= Jit Samaroo =

Jit Sukha Samaroo (24 February 1950 – 7 January 2016) was a Trinidadian composer and steelpan musician.

==Life and work==
Jit Samaroo was born in Surrey village, in Lopinot, Trinidad and Tobago, the seventh of 13 children in a family of Indian origin. At the age of 10, he joined the short-lived Village Boys pan-round-the-neck side. His mother, who loved playing the dholak, died in 1962, and so, young Jit, appointed the task of taking care of his younger siblings, formed the Samaroo kids combo.

They were initially Parang players but by the age of 14, already a self-confessed "slave to steelpan", Jit joined the Lever Brothers Canboulay Steelband. There he learned and mastered all the orchestra's instruments.

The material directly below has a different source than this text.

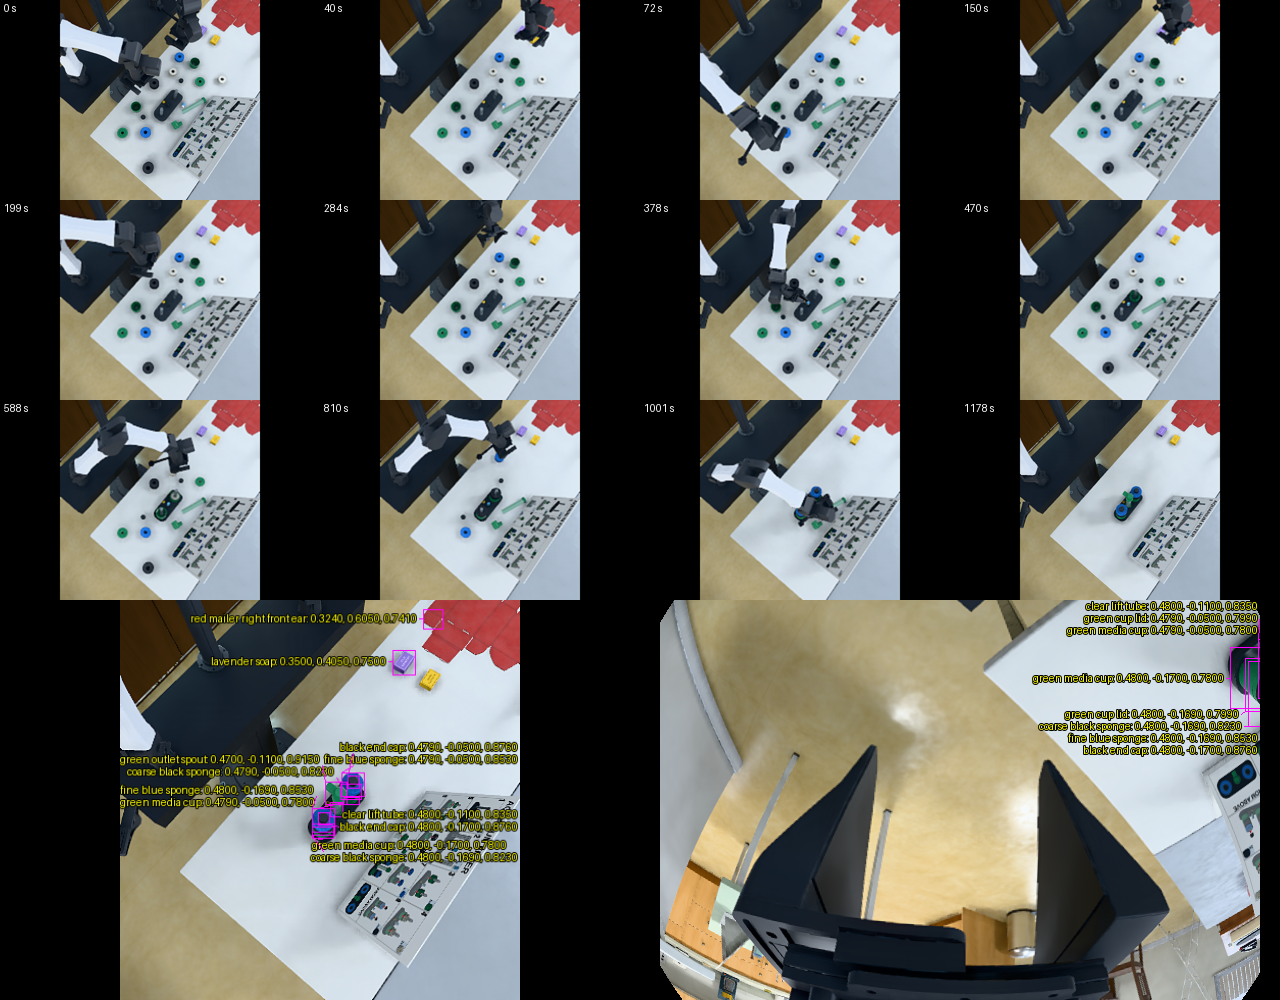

Recognising young Jit's talent, the musical director Landeg White allowed him to help arrange the band's calypsos, and also arranged for him to have music lessons.

He was hailed as the country's most clinically accurate arranger, arranging one tune by the instrument and composing additional tunes to accompany it.

He was a versatile composer and occasional bass player in his family band the Samaroo Jets, Jit was awarded the Hummingbird Medal of Merit (Silver) in 1987, as well as the Chaconia Medal (silver) in 1995. In 2003, Samaroo was given an Honorary Doctorate from the University of the West Indies.
==Music==
Victories with the Renegades Steel Orchestra.

| Year | Song |
|---|---|
| 1982 | "Pan Explosion" |
| 1984 | "Sweet Pan" |
| 1985 | "Pan Night and Day" |
| 1989 | "Somebody" |
| 1990 | "Iron Man" |
| 1993 | "Mystery Band" |
| 1995 | "Four Lara Four" |
| 1996 | "Pan in a Rage" |
| 1997 | "Guitar Pan" |

==Death==
Professor Jit Samaroo died at his home on 7 January 2016. He was 65 years old.